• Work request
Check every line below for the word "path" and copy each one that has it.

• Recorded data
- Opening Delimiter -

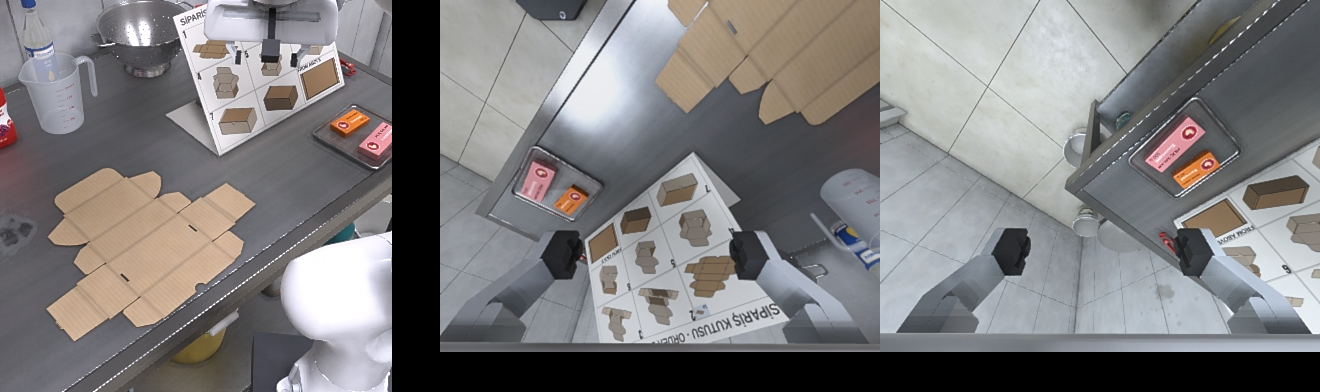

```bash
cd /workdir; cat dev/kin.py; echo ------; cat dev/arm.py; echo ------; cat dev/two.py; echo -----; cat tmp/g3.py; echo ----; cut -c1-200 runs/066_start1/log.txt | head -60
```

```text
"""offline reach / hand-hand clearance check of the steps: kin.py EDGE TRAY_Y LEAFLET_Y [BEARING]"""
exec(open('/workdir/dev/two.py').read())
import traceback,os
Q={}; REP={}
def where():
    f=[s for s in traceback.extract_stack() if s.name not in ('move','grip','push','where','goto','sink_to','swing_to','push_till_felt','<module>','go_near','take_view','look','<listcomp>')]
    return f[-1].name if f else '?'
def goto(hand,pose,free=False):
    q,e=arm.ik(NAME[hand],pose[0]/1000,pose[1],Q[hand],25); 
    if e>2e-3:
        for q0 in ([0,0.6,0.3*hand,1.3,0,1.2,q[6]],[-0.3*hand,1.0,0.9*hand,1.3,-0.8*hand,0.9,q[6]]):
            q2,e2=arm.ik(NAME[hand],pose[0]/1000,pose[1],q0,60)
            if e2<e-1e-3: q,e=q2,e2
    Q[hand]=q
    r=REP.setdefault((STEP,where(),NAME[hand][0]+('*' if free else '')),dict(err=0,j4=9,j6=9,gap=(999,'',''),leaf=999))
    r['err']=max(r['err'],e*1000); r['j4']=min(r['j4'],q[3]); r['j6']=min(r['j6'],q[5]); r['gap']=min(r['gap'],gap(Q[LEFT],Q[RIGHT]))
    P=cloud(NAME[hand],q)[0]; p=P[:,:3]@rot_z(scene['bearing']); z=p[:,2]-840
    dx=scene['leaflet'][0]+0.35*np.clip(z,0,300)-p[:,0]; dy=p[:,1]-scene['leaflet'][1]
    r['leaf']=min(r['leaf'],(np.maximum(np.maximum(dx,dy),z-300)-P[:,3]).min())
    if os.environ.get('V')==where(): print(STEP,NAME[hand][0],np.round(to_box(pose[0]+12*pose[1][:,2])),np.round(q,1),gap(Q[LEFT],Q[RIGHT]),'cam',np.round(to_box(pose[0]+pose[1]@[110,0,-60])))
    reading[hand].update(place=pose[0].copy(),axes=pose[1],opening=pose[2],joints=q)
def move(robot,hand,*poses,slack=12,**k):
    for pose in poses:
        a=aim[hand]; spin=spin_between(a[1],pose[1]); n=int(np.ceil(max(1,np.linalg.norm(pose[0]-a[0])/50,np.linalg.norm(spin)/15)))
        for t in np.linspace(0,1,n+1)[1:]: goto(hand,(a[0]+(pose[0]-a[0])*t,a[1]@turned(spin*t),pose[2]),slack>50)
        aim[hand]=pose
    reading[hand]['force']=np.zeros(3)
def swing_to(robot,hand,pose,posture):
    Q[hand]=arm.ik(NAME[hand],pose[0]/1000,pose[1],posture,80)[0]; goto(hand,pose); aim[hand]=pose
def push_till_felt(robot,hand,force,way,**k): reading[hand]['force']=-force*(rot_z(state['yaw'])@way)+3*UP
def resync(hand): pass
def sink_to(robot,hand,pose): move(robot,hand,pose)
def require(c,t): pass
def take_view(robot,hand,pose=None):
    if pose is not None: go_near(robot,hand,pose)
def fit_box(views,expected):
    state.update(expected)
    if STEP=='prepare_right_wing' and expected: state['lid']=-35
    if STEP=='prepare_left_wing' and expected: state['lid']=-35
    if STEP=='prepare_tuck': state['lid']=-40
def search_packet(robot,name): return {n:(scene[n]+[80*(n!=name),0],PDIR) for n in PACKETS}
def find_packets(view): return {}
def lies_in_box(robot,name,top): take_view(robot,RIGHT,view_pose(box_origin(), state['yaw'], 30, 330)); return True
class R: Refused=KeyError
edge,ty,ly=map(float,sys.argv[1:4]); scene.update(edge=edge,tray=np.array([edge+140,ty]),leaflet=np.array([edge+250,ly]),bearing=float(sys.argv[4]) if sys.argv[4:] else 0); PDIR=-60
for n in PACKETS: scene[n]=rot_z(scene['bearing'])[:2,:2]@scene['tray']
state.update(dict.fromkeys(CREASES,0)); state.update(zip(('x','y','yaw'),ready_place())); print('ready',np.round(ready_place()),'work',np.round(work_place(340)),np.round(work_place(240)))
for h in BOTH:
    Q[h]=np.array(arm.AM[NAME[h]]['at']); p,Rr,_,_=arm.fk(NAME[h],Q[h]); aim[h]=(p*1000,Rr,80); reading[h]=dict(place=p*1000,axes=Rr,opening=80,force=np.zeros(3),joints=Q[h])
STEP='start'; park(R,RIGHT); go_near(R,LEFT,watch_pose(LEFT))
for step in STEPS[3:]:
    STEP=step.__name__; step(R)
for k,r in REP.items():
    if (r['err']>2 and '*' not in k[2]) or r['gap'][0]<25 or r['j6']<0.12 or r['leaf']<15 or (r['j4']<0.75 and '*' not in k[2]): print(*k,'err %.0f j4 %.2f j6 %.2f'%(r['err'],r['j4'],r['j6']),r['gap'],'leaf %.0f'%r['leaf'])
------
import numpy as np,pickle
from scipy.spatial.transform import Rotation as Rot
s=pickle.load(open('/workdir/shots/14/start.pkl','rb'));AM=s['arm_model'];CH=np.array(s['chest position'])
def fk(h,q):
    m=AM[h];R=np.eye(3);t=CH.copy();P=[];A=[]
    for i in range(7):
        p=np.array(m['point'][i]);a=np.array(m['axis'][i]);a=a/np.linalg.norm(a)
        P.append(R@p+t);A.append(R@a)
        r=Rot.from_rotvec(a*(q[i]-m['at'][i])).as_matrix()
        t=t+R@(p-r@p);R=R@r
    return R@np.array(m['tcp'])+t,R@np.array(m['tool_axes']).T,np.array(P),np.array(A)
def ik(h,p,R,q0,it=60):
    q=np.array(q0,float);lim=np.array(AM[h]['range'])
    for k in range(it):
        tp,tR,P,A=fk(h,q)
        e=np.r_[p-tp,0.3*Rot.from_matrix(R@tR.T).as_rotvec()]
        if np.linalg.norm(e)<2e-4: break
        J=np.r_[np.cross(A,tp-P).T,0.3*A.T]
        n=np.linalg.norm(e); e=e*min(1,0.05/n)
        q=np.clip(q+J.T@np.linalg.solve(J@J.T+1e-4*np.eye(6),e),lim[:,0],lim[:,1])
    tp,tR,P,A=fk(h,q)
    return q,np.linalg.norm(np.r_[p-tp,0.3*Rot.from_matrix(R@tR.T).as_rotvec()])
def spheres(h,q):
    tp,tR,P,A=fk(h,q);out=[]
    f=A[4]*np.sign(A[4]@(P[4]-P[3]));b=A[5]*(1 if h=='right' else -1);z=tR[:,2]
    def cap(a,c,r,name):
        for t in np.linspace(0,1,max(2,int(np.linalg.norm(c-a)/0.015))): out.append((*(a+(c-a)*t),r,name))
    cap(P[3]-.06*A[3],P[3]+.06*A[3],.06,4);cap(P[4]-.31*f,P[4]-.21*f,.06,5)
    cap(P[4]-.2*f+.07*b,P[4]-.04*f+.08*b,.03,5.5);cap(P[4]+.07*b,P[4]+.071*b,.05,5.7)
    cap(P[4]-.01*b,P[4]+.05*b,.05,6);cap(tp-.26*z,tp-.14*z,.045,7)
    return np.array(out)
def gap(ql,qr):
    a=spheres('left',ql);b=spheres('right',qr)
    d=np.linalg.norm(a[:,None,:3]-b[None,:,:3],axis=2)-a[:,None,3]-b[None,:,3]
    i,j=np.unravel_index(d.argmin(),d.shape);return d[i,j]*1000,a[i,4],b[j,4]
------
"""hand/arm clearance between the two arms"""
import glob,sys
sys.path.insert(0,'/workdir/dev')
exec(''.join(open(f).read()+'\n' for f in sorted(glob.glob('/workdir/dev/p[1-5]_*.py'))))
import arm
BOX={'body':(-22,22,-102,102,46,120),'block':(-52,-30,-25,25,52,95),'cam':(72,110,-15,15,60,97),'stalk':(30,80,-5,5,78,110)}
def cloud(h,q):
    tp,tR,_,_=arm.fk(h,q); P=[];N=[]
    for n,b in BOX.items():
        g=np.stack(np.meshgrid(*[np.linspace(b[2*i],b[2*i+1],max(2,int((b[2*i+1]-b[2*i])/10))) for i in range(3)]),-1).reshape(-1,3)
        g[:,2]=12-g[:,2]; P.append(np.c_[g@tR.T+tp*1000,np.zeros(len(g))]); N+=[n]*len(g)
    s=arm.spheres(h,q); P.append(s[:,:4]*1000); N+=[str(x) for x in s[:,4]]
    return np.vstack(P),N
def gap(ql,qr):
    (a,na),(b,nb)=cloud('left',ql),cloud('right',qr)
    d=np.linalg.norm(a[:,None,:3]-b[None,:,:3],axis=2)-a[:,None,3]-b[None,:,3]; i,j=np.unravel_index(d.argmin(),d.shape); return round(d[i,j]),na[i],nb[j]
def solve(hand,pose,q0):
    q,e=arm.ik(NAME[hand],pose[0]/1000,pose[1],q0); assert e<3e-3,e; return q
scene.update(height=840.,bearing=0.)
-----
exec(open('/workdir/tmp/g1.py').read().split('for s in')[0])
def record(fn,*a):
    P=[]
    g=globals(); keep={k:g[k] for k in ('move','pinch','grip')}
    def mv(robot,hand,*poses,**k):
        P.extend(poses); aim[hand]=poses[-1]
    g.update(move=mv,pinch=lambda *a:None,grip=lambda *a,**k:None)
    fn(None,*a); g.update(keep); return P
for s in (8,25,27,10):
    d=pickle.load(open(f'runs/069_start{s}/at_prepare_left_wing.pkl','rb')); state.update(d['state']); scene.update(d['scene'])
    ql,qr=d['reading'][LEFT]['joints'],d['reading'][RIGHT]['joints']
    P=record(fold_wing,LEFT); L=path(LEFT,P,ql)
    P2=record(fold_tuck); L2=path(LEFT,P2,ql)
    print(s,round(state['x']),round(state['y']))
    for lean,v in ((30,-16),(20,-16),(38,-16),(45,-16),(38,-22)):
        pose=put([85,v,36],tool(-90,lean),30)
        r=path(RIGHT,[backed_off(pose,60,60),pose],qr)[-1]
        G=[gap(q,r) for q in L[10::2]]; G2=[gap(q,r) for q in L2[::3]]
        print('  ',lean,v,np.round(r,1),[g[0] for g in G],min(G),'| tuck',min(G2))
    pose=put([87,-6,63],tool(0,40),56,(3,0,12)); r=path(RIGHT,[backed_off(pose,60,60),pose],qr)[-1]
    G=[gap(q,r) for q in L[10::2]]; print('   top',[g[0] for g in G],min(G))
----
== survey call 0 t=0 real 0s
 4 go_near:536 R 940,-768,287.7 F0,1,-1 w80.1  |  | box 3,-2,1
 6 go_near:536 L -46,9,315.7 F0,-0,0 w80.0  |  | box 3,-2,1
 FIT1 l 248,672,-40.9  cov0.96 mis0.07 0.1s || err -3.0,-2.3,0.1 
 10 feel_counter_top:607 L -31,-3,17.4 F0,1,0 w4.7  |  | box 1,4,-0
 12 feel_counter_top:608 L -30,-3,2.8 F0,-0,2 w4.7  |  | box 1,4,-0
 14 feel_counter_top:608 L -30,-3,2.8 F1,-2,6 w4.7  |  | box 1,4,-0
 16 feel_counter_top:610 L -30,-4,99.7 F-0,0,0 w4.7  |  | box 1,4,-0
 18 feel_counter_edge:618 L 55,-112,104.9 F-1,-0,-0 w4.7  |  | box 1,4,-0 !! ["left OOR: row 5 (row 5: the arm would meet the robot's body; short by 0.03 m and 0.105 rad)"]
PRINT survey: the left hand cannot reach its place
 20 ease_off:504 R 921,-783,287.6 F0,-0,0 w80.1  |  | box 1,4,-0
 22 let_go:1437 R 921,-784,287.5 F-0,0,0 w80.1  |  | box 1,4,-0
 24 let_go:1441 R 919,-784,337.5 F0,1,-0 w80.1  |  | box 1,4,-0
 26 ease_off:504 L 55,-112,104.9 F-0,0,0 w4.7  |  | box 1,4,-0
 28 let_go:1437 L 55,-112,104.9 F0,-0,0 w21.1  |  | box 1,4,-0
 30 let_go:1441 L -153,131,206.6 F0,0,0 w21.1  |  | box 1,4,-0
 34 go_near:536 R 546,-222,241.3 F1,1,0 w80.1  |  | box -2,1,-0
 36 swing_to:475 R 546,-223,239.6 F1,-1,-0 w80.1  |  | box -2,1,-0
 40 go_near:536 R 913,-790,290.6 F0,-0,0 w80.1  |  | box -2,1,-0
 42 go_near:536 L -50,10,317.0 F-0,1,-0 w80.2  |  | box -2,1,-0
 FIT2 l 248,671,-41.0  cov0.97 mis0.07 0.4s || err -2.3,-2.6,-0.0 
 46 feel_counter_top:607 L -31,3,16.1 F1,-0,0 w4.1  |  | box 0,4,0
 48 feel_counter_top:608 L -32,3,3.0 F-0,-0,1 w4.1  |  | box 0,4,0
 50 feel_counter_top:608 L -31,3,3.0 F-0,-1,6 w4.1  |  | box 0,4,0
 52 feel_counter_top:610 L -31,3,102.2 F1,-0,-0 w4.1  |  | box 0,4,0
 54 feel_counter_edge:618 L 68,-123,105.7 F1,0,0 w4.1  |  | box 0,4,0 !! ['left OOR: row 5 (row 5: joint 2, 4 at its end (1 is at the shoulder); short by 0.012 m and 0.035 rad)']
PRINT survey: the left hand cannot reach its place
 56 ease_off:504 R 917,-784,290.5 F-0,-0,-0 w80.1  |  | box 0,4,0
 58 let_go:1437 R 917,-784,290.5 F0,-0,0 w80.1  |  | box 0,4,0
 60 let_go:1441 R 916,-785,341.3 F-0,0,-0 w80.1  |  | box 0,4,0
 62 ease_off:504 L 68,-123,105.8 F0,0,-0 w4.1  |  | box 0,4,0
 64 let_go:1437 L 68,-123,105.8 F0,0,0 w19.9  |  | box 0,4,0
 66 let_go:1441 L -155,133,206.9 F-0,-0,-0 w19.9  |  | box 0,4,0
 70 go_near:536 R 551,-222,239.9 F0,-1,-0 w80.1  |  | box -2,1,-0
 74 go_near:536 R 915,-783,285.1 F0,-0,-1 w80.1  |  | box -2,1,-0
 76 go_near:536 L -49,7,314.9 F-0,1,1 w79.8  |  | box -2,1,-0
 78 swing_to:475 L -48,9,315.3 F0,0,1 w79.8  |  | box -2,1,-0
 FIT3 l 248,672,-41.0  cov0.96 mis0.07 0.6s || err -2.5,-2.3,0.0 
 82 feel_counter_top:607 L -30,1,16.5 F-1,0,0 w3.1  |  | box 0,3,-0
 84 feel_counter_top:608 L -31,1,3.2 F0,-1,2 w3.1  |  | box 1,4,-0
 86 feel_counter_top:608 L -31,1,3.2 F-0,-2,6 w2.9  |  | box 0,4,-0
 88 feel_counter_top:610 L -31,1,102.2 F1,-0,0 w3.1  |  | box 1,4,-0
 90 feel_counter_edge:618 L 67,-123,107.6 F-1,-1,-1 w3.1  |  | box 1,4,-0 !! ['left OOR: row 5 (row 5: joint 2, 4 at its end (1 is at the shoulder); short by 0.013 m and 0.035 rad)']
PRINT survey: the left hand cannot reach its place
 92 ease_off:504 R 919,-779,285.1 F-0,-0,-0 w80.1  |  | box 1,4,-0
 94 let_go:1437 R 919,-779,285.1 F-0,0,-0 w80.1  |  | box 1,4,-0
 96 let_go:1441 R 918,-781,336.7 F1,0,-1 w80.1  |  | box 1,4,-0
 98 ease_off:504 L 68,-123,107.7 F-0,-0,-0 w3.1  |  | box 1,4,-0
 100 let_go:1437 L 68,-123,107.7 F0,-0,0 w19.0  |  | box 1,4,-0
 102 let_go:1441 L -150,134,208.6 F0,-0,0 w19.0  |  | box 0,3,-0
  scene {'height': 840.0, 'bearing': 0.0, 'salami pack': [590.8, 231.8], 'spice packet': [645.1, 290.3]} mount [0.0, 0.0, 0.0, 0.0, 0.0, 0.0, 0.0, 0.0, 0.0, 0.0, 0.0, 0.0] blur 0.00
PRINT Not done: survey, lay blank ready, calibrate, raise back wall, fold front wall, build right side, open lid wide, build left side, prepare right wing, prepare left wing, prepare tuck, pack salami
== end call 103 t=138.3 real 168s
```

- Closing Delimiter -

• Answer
sys.path.insert(0,'/workdir/dev')
    P=record(fold_wing,LEFT); L=path(LEFT,P,ql)
    P2=record(fold_tuck); L2=path(LEFT,P2,ql)
        r=path(RIGHT,[backed_off(pose,60,60),pose],qr)[-1]
    pose=put([87,-6,63],tool(0,40),56,(3,0,12)); r=path(RIGHT,[backed_off(pose,60,60),pose],qr)[-1]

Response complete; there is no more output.